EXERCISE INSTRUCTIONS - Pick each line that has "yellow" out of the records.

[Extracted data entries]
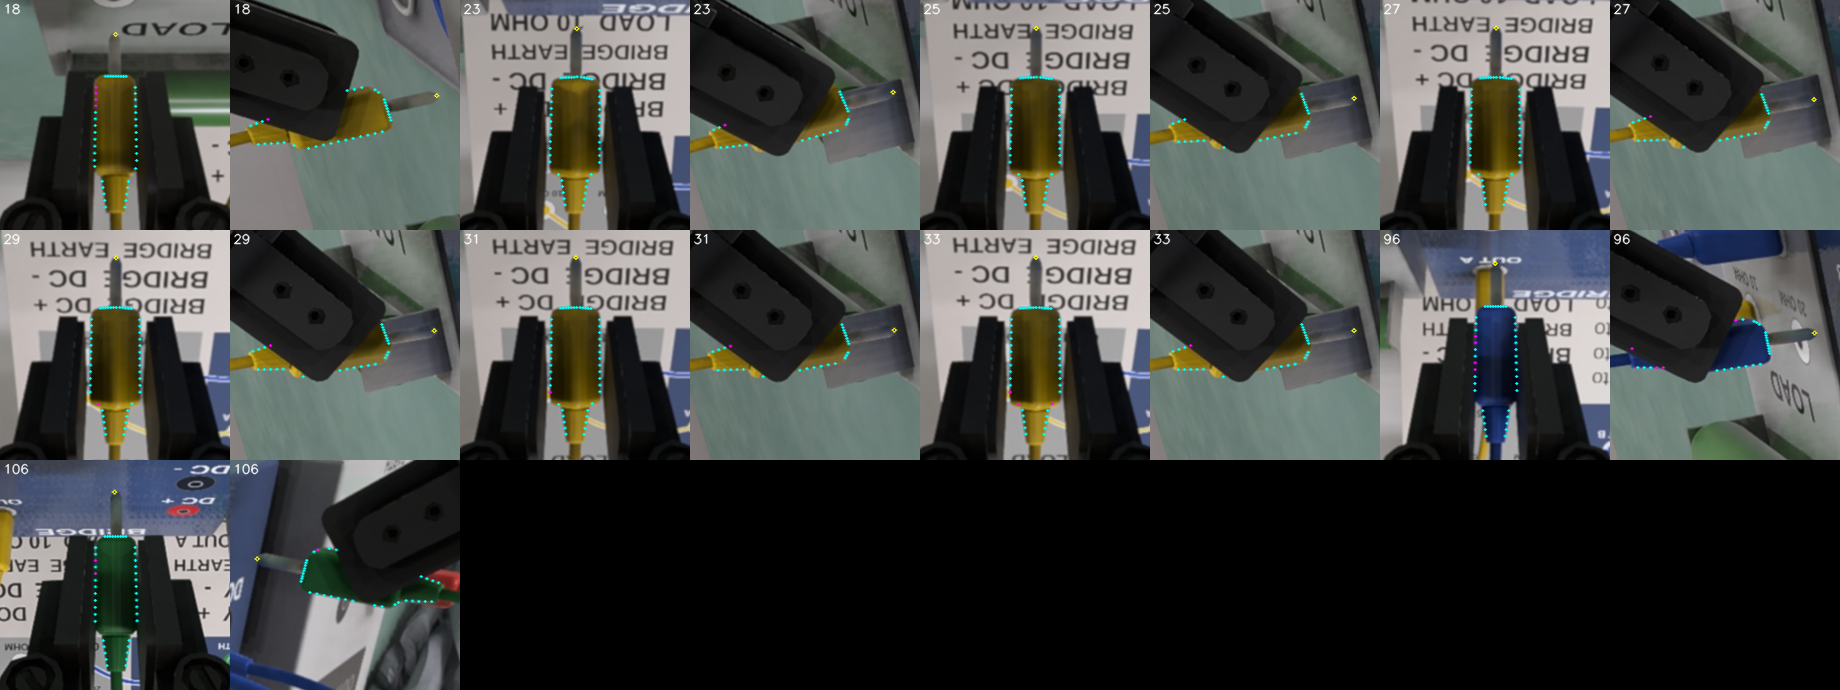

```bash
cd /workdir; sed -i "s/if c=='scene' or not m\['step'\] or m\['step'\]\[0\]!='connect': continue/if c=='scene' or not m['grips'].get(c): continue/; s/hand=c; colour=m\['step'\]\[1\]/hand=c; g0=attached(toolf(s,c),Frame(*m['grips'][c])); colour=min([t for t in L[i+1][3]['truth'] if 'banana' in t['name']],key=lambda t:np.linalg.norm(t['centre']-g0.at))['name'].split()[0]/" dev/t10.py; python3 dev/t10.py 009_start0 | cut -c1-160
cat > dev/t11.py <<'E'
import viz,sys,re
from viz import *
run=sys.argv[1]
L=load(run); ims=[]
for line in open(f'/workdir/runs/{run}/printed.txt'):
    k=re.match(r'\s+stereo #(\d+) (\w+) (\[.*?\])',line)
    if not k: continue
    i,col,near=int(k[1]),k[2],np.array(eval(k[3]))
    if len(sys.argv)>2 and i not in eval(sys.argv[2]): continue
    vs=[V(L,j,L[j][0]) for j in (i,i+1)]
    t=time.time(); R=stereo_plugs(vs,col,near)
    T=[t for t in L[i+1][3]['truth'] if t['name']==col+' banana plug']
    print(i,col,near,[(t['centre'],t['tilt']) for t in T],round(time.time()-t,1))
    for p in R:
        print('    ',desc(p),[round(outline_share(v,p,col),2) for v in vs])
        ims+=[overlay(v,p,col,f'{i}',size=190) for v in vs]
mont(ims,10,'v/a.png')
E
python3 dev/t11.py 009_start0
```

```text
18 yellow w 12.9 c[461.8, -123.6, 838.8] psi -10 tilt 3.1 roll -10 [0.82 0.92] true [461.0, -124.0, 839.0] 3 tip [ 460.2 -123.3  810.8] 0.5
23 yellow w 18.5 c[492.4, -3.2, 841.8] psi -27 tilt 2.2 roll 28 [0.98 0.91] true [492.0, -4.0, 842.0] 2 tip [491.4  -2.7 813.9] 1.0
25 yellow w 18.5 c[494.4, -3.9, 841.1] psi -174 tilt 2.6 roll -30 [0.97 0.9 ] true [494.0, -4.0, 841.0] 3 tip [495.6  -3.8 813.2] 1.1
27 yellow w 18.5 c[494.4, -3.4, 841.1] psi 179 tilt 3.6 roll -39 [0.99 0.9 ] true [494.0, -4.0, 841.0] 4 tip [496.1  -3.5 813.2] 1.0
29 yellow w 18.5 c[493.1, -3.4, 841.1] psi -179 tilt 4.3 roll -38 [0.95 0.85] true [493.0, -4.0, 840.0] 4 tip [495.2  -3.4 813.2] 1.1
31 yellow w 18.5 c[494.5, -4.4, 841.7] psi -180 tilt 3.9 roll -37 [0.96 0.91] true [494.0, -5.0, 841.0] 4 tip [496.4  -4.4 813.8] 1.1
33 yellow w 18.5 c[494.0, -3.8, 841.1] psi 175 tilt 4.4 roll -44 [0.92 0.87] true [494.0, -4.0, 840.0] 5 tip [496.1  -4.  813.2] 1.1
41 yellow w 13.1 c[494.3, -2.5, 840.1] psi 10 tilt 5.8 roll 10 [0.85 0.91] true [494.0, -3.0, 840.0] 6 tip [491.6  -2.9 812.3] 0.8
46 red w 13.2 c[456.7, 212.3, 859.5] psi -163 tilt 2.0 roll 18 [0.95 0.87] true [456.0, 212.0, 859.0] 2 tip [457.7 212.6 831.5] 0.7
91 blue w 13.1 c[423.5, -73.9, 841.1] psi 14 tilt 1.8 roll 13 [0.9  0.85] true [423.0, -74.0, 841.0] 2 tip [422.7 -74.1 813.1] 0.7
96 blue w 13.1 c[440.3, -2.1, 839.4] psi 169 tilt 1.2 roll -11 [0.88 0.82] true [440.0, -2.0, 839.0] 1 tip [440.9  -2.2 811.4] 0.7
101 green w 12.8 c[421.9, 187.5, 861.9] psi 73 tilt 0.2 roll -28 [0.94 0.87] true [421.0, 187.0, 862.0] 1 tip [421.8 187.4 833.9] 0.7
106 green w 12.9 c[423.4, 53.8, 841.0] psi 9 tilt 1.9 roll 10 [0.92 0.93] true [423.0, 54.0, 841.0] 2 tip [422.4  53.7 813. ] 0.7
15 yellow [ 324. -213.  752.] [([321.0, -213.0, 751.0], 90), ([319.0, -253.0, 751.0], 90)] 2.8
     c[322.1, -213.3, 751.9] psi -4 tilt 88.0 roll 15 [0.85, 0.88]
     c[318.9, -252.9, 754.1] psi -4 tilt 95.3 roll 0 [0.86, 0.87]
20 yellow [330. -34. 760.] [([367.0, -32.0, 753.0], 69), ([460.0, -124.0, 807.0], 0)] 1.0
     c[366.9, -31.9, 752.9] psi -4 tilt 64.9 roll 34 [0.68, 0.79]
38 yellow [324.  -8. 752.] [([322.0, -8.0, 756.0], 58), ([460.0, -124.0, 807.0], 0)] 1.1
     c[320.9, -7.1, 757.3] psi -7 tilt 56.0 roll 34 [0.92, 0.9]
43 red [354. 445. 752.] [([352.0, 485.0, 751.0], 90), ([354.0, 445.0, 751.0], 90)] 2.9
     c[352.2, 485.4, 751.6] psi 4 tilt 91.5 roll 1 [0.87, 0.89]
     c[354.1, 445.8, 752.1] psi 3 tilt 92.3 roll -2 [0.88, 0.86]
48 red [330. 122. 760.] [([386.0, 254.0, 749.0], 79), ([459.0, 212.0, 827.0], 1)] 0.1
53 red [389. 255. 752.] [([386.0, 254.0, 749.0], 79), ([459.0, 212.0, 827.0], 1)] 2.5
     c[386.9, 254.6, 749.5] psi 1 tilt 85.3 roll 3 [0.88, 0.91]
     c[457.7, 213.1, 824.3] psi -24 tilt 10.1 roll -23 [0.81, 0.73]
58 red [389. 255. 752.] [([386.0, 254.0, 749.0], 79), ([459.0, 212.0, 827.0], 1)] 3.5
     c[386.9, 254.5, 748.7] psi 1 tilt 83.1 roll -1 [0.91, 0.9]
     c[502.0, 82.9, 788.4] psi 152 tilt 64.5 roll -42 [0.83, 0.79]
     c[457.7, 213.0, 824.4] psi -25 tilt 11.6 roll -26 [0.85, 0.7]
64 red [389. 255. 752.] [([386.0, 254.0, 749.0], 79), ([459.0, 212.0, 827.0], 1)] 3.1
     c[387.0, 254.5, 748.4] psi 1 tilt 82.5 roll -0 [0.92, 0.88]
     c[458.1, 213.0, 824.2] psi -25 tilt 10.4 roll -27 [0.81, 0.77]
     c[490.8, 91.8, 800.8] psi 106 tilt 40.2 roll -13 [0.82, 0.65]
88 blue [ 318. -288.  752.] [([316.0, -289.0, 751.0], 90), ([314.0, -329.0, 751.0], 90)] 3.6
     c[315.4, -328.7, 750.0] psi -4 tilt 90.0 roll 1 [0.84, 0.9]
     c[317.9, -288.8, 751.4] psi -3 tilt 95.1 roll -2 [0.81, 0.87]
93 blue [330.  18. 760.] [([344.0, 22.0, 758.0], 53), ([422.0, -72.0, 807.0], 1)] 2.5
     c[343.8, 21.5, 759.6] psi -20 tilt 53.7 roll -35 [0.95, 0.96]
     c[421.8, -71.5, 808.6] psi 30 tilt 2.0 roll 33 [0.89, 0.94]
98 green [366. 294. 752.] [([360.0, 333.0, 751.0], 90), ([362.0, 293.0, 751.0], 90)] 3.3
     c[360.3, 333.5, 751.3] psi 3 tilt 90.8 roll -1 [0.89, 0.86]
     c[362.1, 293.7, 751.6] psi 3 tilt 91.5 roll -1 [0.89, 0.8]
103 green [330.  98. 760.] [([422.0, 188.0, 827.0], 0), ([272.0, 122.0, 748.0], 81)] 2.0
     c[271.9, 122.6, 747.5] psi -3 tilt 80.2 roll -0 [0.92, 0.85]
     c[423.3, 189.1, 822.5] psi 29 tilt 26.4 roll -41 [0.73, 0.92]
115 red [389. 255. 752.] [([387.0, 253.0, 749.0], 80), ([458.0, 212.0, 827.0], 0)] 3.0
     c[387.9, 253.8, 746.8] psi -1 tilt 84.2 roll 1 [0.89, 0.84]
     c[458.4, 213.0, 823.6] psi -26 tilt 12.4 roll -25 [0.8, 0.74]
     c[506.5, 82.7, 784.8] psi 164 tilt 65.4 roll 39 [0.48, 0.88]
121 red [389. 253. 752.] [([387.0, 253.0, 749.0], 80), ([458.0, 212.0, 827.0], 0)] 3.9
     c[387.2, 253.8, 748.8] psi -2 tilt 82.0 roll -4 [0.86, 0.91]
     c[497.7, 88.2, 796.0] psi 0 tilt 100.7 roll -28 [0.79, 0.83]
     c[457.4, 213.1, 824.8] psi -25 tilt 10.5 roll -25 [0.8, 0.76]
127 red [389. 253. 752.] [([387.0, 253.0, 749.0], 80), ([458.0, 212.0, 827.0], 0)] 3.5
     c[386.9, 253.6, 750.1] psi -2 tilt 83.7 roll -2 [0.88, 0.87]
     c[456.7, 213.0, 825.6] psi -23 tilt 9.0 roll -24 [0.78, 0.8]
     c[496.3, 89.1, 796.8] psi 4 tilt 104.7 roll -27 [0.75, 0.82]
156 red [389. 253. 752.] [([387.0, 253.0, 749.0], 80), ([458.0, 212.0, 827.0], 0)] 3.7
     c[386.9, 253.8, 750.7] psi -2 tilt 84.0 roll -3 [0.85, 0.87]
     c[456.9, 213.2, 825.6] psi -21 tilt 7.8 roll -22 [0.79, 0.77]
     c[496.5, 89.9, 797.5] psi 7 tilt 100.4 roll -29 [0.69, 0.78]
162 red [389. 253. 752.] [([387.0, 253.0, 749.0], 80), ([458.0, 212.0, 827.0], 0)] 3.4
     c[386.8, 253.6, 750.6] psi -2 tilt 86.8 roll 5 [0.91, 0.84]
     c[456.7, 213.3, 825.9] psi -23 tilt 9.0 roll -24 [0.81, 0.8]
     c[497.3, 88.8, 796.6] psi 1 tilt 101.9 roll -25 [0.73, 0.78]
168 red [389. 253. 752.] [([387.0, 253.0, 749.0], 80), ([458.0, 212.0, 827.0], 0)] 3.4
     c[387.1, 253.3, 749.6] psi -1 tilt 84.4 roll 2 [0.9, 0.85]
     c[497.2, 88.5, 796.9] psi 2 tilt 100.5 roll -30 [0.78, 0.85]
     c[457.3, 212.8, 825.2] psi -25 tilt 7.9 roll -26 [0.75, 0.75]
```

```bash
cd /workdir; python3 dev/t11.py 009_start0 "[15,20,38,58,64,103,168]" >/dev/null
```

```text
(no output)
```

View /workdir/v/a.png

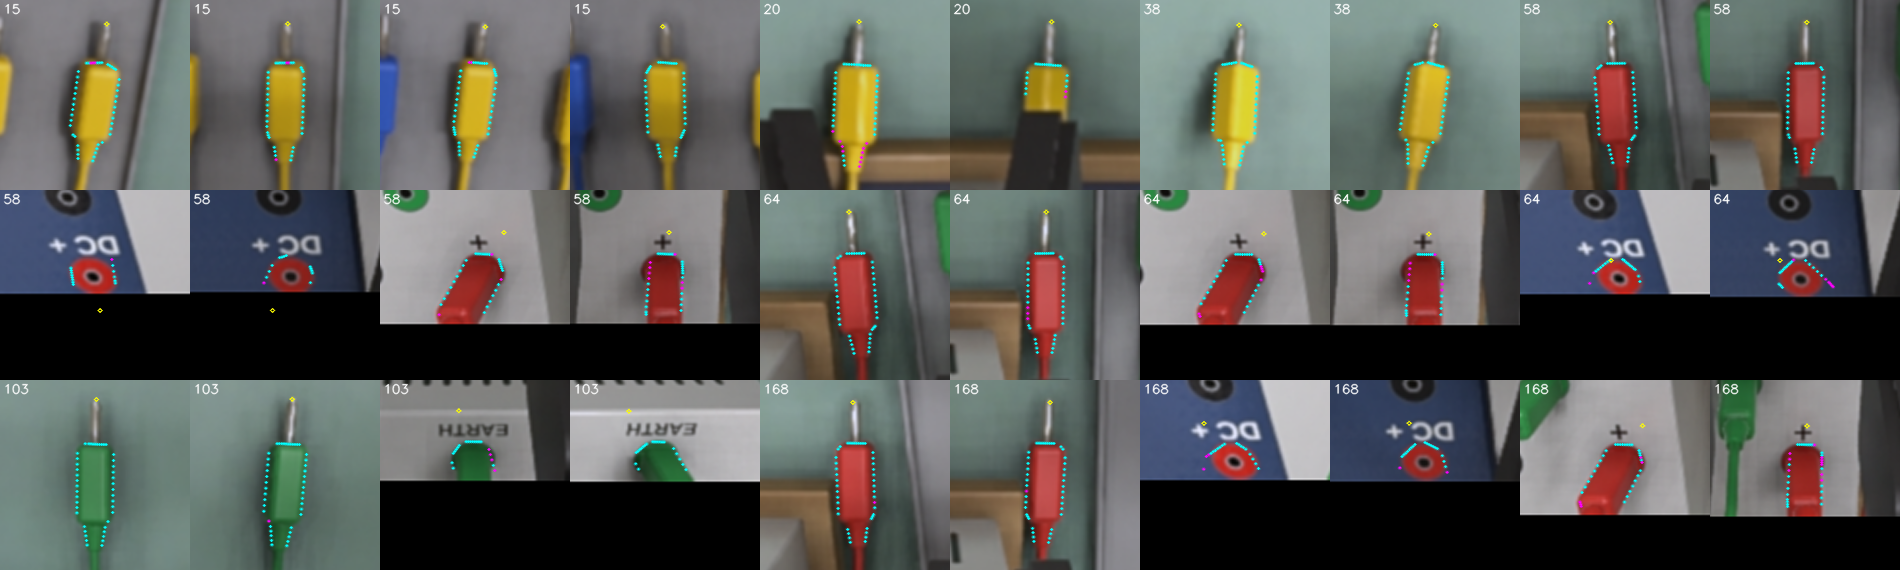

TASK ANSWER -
18 yellow w 12.9 c[461.8, -123.6, 838.8] psi -10 tilt 3.1 roll -10 [0.82 0.92] true [461.0, -124.0, 839.0] 3 tip [ 460.2 -123.3  810.8] 0.5
23 yellow w 18.5 c[492.4, -3.2, 841.8] psi -27 tilt 2.2 roll 28 [0.98 0.91] true [492.0, -4.0, 842.0] 2 tip [491.4  -2.7 813.9] 1.0
25 yellow w 18.5 c[494.4, -3.9, 841.1] psi -174 tilt 2.6 roll -30 [0.97 0.9 ] true [494.0, -4.0, 841.0] 3 tip [495.6  -3.8 813.2] 1.1
27 yellow w 18.5 c[494.4, -3.4, 841.1] psi 179 tilt 3.6 roll -39 [0.99 0.9 ] true [494.0, -4.0, 841.0] 4 tip [496.1  -3.5 813.2] 1.0
29 yellow w 18.5 c[493.1, -3.4, 841.1] psi -179 tilt 4.3 roll -38 [0.95 0.85] true [493.0, -4.0, 840.0] 4 tip [495.2  -3.4 813.2] 1.1
31 yellow w 18.5 c[494.5, -4.4, 841.7] psi -180 tilt 3.9 roll -37 [0.96 0.91] true [494.0, -5.0, 841.0] 4 tip [496.4  -4.4 813.8] 1.1
33 yellow w 18.5 c[494.0, -3.8, 841.1] psi 175 tilt 4.4 roll -44 [0.92 0.87] true [494.0, -4.0, 840.0] 5 tip [496.1  -4.  813.2] 1.1
41 yellow w 13.1 c[494.3, -2.5, 840.1] psi 10 tilt 5.8 roll 10 [0.85 0.91] true [494.0, -3.0, 840.0] 6 tip [491.6  -2.9 812.3] 0.8
15 yellow [ 324. -213.  752.] [([321.0, -213.0, 751.0], 90), ([319.0, -253.0, 751.0], 90)] 2.8
20 yellow [330. -34. 760.] [([367.0, -32.0, 753.0], 69), ([460.0, -124.0, 807.0], 0)] 1.0
38 yellow [324.  -8. 752.] [([322.0, -8.0, 756.0], 58), ([460.0, -124.0, 807.0], 0)] 1.1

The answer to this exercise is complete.